Bereitstellungsleitfaden für Microsoft Defender for Endpoint auf Linux für SAP

Dieser Bereitstellungsleitfaden für Microsoft Defender for Endpoint unter Linux für SAP enthält empfohlene HINWEISE zu SAP OSS (Online Services System), die Systemanforderungen, Voraussetzungen, wichtige Konfigurationseinstellungen, empfohlene Antivirenausschlüsse und Anleitungen zum Planen von Antivirenscans.

Herkömmliche Sicherheitsschutzmaßnahmen, die häufig zum Schutz von SAP-Systemen verwendet werden, z. B. das Isolieren der Infrastruktur hinter Firewalls und das Einschränken interaktiver Betriebssystemanmeldungen, werden nicht mehr als ausreichend angesehen, um moderne komplexe Bedrohungen abzuwehren. Es ist wichtig, moderne Abwehrmaßnahmen bereitzustellen, um Bedrohungen in Echtzeit zu erkennen und einzudämmen. SAP-Anwendungen erfordern im Gegensatz zu den meisten anderen Workloads grundlegende Bewertungen und Validierungen, bevor Sie Microsoft Defender for Endpoint bereitstellen. Die Sicherheitsadministratoren des Unternehmens sollten sich vor der Bereitstellung von Defender für Endpunkt an das SAP Basis-Team wenden. Das SAP-Basis-Team sollte bereichsübergreifend mit Grundkenntnissen zu Defender for Endpoint geschult werden.

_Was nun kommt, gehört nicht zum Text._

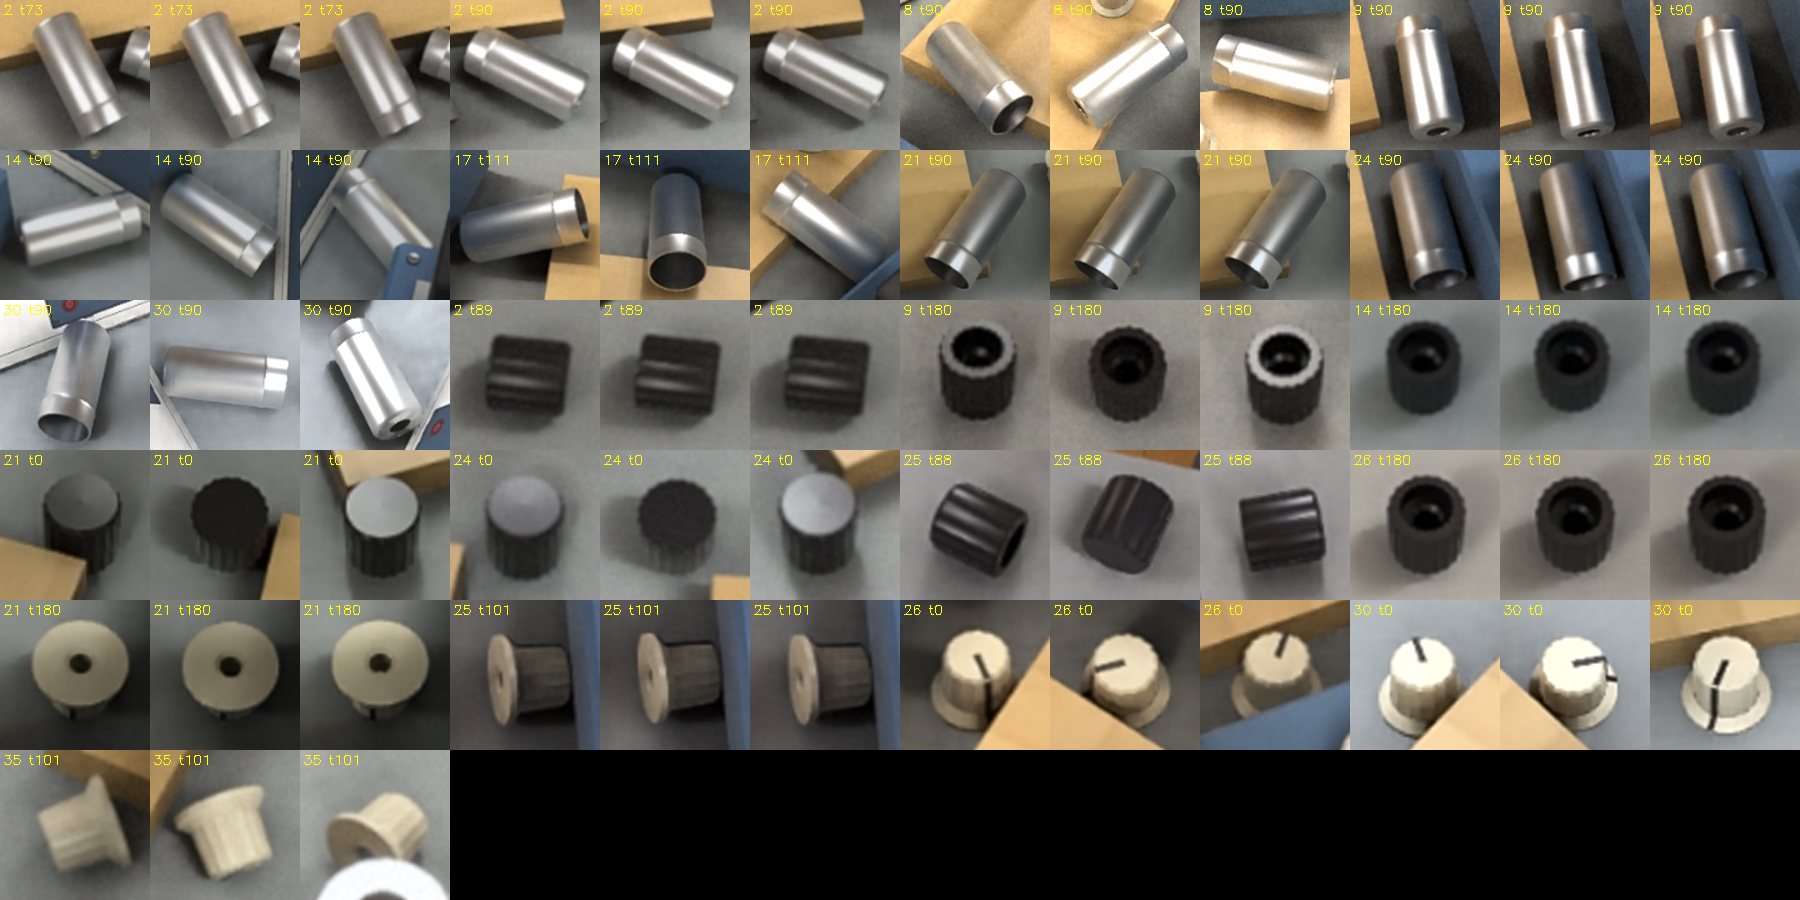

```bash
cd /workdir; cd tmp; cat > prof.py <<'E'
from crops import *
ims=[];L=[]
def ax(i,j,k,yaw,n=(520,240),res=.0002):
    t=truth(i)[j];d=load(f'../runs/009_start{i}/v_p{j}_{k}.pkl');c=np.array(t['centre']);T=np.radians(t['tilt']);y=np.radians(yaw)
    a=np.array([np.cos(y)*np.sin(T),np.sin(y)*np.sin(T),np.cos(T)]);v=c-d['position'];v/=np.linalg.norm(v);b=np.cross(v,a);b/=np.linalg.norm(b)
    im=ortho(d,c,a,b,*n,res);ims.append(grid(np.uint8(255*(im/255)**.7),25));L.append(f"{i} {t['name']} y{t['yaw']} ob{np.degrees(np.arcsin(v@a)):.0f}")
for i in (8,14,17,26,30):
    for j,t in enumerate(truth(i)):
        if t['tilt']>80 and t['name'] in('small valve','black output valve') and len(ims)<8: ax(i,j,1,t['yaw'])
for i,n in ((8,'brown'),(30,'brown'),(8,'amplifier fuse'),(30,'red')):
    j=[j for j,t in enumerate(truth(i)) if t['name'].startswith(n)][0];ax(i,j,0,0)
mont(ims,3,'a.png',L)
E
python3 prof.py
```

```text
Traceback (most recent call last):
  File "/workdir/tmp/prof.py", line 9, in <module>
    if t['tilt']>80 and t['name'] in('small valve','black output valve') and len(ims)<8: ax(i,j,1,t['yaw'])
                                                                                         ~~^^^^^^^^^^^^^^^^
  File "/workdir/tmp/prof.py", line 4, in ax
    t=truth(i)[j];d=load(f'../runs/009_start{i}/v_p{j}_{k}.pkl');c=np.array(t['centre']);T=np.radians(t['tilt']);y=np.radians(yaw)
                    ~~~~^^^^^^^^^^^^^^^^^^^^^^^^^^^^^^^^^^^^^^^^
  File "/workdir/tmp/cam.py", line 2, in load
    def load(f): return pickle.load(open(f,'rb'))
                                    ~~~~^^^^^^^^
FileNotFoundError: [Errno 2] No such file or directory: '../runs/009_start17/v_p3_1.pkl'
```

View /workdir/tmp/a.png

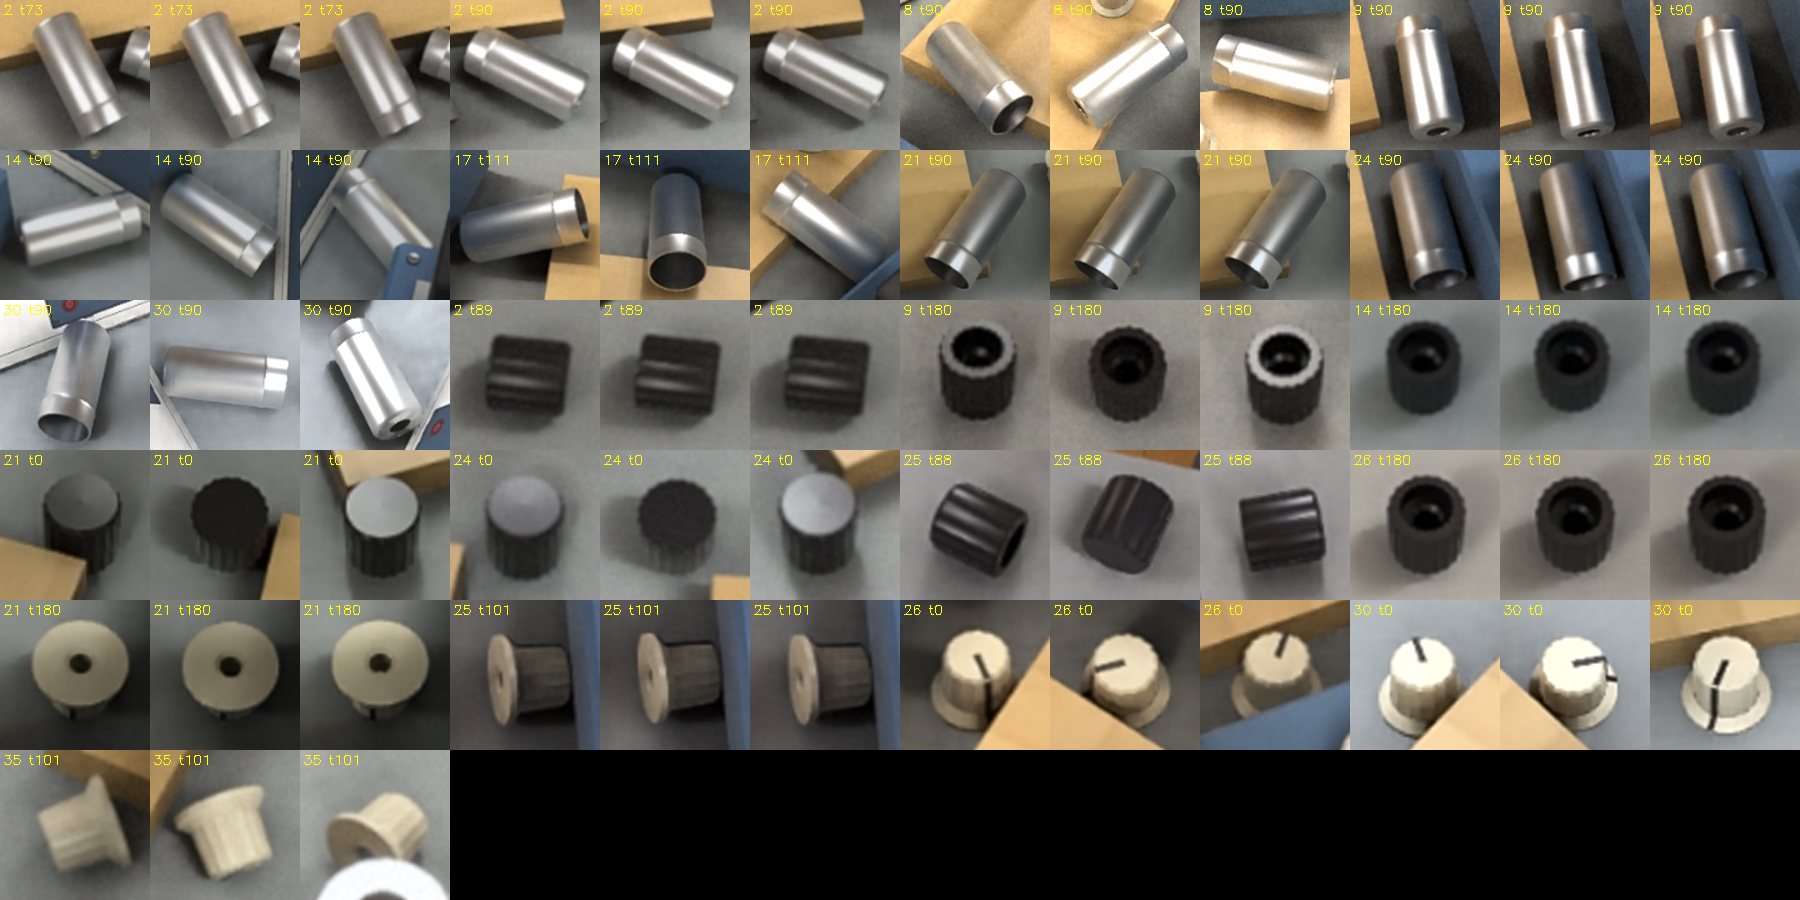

SAP-Anwendungen unter Linux

Wichtig

Wenn Sie Defender for Endpoint unter Linux bereitstellen, wird eBPF empfohlen. Weitere Informationen finden Sie in der eBPF-Dokumentation. Defender for Endpoint wurde erweitert, um das eBPF-Framework zu nutzen.

Die unterstützten Distributionen umfassen alle gängigen Linux Distributionen, jedoch nicht SUSE 12.x. SUSE 12.x-Kunden wird empfohlen, ein Upgrade auf SUSE 15 durchzuführen. SUSE 12.x verwendet einen alten auditd basierten Sensor mit Leistungsbeschränkungen.

Weitere Informationen zu Supportverteilungen finden Sie unter Verwenden eines eBPF-basierten Sensors für Microsoft Defender for Endpoint auf Linux.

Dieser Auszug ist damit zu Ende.